The dystopian novel Gold Fame Citrus has gotten a lot of buzz in recent months. Named one of NPR’s Best Books of 2015 and reviewed favorably in the New York Times’ Sunday Book Review, The Lost Angeles Times and The Washington Post, the book shines as brightly as the white dune sea of the near-future southwestern United States that it describes. Author Claire Vaye Watkins is a writing professor here in Ann Arbor at the University of Michigan, and Gold Fame Citrus is a hit of a debut novel.
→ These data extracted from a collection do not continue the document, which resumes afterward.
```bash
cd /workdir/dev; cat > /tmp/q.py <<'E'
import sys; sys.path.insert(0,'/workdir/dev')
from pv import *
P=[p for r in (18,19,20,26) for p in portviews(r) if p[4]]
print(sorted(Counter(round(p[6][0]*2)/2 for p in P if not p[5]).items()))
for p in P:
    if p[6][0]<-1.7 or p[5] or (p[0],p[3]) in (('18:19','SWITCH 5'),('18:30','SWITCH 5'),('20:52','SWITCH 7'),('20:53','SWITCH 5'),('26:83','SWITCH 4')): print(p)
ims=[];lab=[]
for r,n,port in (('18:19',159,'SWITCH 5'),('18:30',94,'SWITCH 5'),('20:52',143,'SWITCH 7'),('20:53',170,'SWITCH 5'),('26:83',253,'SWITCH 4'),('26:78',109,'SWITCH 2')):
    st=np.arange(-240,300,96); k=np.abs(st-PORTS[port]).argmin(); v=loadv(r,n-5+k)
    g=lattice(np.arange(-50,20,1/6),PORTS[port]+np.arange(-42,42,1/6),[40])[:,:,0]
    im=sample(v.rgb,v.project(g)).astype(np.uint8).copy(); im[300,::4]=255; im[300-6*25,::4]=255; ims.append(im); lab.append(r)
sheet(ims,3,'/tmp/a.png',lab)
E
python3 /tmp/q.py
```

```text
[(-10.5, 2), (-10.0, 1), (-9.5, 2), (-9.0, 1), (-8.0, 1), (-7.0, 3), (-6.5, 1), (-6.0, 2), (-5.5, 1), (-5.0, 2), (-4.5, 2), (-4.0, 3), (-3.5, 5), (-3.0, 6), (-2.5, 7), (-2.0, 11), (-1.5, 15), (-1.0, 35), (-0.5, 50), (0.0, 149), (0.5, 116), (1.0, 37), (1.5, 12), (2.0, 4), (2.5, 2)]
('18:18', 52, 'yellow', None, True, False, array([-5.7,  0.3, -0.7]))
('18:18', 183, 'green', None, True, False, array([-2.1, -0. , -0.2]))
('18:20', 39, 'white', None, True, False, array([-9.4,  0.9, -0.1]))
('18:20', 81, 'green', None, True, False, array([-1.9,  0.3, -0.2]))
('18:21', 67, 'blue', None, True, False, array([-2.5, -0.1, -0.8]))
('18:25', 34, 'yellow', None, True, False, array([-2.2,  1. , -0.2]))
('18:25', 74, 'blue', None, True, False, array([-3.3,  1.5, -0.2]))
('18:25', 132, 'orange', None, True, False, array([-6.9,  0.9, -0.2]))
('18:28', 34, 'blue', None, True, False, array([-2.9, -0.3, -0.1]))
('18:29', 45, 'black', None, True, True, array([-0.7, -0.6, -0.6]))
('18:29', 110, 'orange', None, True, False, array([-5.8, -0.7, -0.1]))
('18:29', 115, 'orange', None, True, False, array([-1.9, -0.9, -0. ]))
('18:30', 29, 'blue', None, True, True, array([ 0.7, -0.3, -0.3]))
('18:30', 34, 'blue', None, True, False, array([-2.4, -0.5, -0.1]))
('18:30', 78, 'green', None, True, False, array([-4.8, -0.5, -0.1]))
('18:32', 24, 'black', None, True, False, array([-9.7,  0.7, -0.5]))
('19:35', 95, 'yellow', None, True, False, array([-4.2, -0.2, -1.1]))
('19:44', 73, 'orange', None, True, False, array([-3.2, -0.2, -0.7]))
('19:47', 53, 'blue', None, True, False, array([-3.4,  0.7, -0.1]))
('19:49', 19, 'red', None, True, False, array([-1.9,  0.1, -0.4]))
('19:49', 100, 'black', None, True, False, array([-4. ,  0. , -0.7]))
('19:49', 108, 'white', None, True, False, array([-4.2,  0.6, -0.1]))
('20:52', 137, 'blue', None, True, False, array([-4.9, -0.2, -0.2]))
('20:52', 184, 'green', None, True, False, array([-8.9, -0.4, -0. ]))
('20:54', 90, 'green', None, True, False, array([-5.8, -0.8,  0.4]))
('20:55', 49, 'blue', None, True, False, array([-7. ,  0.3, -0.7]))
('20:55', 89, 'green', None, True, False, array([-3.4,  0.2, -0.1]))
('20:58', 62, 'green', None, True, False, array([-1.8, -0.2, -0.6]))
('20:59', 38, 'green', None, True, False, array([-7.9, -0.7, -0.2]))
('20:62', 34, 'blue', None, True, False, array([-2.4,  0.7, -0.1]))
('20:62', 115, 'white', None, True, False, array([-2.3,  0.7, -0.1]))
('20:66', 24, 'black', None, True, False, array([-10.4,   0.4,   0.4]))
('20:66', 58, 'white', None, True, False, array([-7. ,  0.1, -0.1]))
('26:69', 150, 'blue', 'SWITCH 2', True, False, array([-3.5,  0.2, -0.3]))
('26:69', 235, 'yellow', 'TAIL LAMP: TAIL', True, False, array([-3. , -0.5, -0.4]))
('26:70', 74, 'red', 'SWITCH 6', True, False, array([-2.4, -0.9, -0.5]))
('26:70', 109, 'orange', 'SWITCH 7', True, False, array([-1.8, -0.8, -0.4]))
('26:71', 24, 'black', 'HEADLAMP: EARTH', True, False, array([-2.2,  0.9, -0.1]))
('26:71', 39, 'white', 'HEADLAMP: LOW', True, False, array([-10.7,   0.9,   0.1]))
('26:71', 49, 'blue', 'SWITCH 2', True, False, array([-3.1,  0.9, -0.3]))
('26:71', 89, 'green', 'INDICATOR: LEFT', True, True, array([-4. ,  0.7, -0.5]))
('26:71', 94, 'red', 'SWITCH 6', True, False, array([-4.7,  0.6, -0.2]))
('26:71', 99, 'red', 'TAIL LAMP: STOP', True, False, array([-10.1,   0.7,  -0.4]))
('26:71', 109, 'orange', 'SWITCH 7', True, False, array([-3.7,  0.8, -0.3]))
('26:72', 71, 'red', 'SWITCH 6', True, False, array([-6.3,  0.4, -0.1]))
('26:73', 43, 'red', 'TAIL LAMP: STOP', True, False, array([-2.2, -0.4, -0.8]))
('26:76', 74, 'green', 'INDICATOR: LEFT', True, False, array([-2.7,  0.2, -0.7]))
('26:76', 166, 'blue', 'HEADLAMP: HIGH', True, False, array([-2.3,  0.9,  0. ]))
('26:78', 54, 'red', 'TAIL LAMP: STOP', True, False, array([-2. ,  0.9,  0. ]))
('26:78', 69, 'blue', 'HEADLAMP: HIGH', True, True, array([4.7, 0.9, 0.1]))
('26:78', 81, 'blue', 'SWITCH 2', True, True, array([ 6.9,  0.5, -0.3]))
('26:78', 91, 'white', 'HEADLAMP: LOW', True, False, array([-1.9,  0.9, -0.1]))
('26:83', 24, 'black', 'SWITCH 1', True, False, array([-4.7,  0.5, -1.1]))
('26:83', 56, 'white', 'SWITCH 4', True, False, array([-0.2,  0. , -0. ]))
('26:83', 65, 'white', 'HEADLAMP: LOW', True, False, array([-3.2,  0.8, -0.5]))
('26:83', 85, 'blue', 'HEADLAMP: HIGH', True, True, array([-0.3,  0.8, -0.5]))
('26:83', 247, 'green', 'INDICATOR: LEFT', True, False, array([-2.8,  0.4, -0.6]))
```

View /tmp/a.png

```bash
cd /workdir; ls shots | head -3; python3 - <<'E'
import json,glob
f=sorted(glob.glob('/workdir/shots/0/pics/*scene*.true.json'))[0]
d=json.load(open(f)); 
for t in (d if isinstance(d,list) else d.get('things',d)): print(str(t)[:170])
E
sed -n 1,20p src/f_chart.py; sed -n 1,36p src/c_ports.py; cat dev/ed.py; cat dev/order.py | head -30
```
The apocalyptic world that Watkins paints so vividly is that of fiction… for now. Drought has struck the southwestern United States. High winds and broiling temperatures have created a rolling “dune sea”, devoid of almost all life, and moving across the country at breakneck speed. A few survivors hold out, among them former model Luz Dunn and her partner, Ray. The two live in an abandoned Hollywood mansion, surviving on rationed cola and whatever else they can find. When they discover a child one day, however, their world—unexpectedly stable despite the destruction around them—turns upside down. What follows is a fascinating look at how humans react in the face of fear and the unknown, when survival is constantly on the line. Deciding to leave California, Ray, Luz, and the baby attempt to cross the dune sea to make it to the eastern United States—overcrowded but still livable.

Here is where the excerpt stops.